Ti svegli. Dove sei? A casa. Non hai potuto ancora abituarti: al tuo risveglio trovarti a casa. Ecco quel che ti lasciano tredici anni di carcere.
Chi c'è nel letto, accanto a te? Non è la solitudine, è tua moglie. Dorme coi pugni chiusi, come un angelo. Le dona, essere incinta. Che ore sono? Le otto. Possiamo dunque star tranquilli fino a sera. È l'uso, la polizia non fa irruzione in pieno giorno.
Ragazzo mio, io non ho paura di morire. Tuttavia, ogni tanto mentre lavoro nella solitudine della notte, ho un sussulto nel cuore, saziarsi della vita vita, figlio mio, è impossibile. Non vivere su questa terra come un inquilino, o come un villeggiante stagionale. Ricorda: in questo mondo devi vivere saldo, vivere come nella casa paterna. Credi al grano, alla terra, al mare ma prima di tutto all'uomo. Ama la nuvola, il libro la macchina, ma prima di tutto l'uomo. Senti infondo al tuo cuore il dolore del ramo che secca, della stella che si spegne, della bestia ferita, ma prima di tutto il dolore dell'uomo. Godi di tutti i beni terrestri, del sole, della pioggia e della neve, dell'inverno e dell'estate, del buio e della luce, ma prima di tutto godi dell'uomo.
Le sei del mattino. Ho aperto la porta del giorno ci sono entrato ho assaporato l'azzurro nuovo nelle finestre le rughe della mia fronte di ieri sono rimaste sullo specchio
sulla mia nuca una voce di donna tenera peluria di pesca e le notizie del mio paese alla radio
vorrei correre d'albero in albero nel frutteto delle ore
verrà il tramonto, mia rosa e al di là della notte mi aspetterà spero il sapore di un nuovo azzurro.
"Addormentarsi adesso svegliarsi tra cento anni, amor mio..."

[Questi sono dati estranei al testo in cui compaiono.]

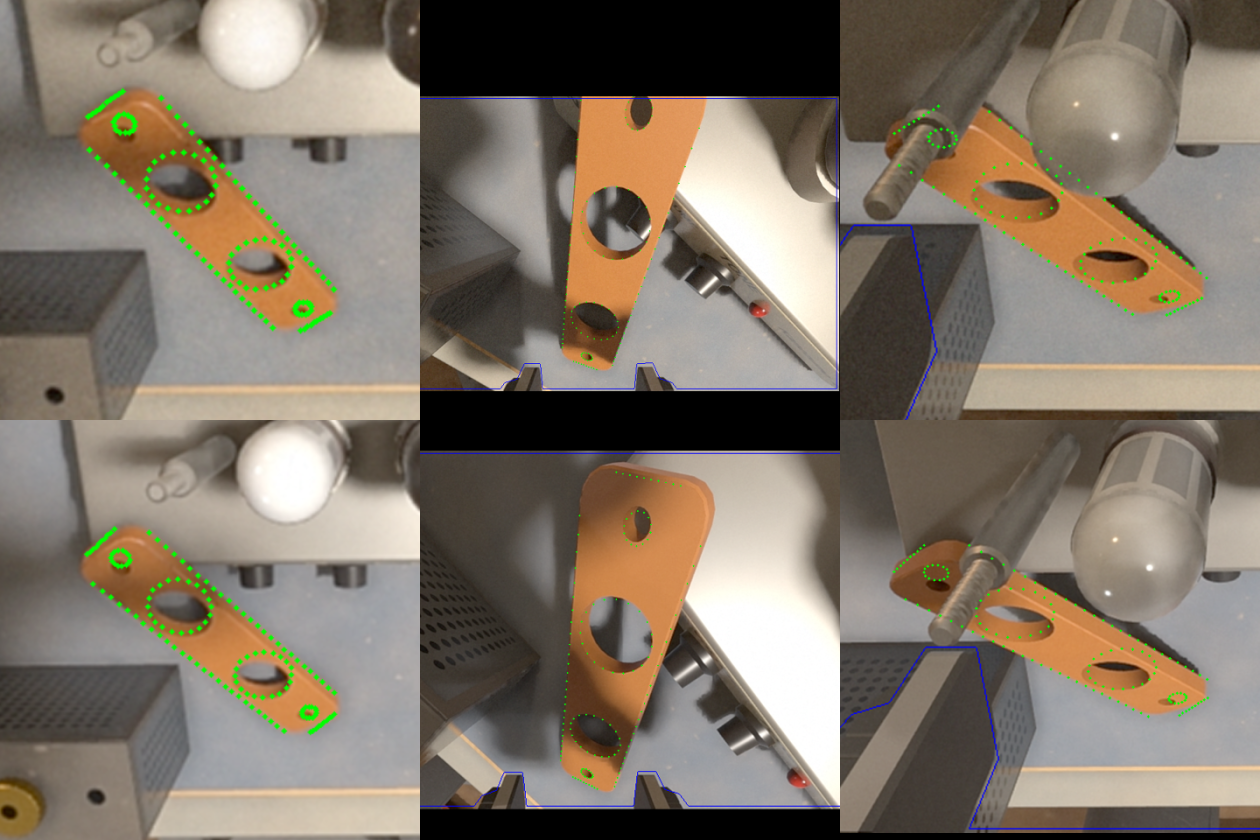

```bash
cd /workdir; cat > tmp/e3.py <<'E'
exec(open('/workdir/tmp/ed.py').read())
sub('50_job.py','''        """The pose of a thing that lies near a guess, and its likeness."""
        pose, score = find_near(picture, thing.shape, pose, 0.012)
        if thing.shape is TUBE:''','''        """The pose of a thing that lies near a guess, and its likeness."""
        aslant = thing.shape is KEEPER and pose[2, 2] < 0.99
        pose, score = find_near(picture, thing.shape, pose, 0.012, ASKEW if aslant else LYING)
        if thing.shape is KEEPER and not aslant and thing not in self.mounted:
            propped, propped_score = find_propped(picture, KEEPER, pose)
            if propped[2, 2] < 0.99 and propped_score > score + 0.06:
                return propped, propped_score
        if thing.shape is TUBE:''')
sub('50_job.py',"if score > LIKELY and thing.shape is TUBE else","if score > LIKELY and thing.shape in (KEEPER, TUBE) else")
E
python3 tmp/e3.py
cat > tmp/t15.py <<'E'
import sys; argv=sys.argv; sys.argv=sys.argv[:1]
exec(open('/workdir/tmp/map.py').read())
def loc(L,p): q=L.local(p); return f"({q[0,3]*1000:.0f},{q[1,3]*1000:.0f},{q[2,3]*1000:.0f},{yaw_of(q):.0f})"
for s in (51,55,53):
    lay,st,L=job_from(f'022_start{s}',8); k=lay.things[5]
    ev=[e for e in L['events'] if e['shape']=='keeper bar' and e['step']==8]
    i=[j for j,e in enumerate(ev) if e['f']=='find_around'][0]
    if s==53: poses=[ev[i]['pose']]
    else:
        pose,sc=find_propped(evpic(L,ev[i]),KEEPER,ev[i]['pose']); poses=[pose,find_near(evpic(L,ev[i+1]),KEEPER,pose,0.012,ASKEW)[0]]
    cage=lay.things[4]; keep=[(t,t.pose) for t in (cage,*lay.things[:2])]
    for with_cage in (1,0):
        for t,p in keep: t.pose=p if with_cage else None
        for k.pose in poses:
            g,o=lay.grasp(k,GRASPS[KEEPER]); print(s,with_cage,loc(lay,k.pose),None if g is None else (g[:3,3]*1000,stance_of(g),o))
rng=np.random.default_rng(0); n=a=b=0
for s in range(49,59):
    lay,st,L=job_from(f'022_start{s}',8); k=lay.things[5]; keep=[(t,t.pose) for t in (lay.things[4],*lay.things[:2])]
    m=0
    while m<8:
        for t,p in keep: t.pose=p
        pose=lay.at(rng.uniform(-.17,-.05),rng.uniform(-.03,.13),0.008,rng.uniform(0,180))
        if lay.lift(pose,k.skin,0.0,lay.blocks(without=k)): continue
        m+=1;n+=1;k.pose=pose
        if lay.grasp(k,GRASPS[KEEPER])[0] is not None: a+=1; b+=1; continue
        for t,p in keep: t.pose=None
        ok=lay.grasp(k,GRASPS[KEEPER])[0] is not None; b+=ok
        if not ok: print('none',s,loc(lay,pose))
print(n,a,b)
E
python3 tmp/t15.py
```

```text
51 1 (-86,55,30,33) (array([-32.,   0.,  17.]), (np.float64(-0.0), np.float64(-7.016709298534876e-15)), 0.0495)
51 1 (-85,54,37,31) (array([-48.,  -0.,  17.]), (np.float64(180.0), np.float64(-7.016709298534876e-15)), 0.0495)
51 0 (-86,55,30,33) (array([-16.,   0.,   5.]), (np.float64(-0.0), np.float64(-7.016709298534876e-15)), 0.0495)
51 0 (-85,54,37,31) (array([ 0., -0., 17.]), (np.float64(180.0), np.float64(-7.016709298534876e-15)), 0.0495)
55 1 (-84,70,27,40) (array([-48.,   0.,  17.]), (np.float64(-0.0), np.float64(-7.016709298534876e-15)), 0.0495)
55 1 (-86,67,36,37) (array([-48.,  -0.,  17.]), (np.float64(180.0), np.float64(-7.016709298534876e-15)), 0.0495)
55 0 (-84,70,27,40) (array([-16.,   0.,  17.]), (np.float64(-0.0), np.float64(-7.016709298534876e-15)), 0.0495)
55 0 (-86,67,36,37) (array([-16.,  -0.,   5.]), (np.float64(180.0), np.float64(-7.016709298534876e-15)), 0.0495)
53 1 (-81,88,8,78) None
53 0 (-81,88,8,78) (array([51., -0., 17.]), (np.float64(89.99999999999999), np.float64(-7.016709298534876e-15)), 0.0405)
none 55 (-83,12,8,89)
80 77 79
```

"No, non sono un disertore. Del resto, il mio secolo non mi fa paura il mio secolo pieno di miserie e di scandali il mio secolo coraggioso grande ed eroico. Non ho mai rimpianto d'esser venuto al mondo troppo presto sono del ventesimo secolo e ne son fiero. Mi basta esser là dove sono, tra i nostri, e battermi per un mondo nuovo..." "Tra cento anni, amor mio..." "No, prima e malgrado tutto. Il mio secolo che muore e rinasce il mio secolo i cui ultimi giorni saranno belli la mia terribile notte lacerata dai gridi dell'alba il mio secolo splenderà di sole, amor mio come i tuoi occhi..."
Sotto la pioggia camminava la primavera con i suoi piedi esili e lunghi sull'asfalto di Mosca chiusa tra gli pneumatici i motori le stoffe le pelli il mio cardiogramma era pessimo quel giorno quel che si attende verrà in un'ora inattesa verrà tutto da solo senza condurre con sè coloro che già partirono suonavano il primo concerto di Ciajkowskj sotto la pioggia salirai le scale senza di me un garofano sta all'ultimo piano della casa al balcone sotto la pioggia camminava la primavera con i suoi piedi esili e lunghi sull'asfalto di Mosca ti sei seduta di fronte a me non mi vedi sorridi a una tristezza che fuma lontano la primavera ti porta via da me ti conduce altrove e un giorno non tornerai più ti perderai nella pioggia.
Il vento cala e se ne va lo stesso vento non agita due volte lo stesso ramo di ciliegio gli uccelli cantano nell'albero ali che voglion volare la porta è chiusa bisogna forzarla bisogna vederti, amor mio, sia bella come te, la vita sia amica e amata come te
so che ancora non è finito il banchetto della miseria ma finirà...
I giorni son sempre più brevi le piogge cominceranno. La mia porta, spalancata, ti ha atteso. Perché hai tardato tanto?
Sul mio tavolo, dei peperoni verdi, del sale, del pane. Il vino che avevo conservato nella brocca l'ho bevuto a metà, da solo, aspettando. Perché hai tardato tanto?
Ma ecco sui rami, maturi, profondi dei frutti carichi di miele. Stavano per cadere senz'essere colti se tu avessi tardato ancora un poco.
Apriamo le porte chiudiamo le porte passiamo le porte e alla mèta dell'unico viaggio né città né porto. Il treno deraglia la nave naufraga l'aereo s'abbatte un biglietto è stampato sul ghiaccio. Se potessi ricominciare o no questo viaggio ricomincerei.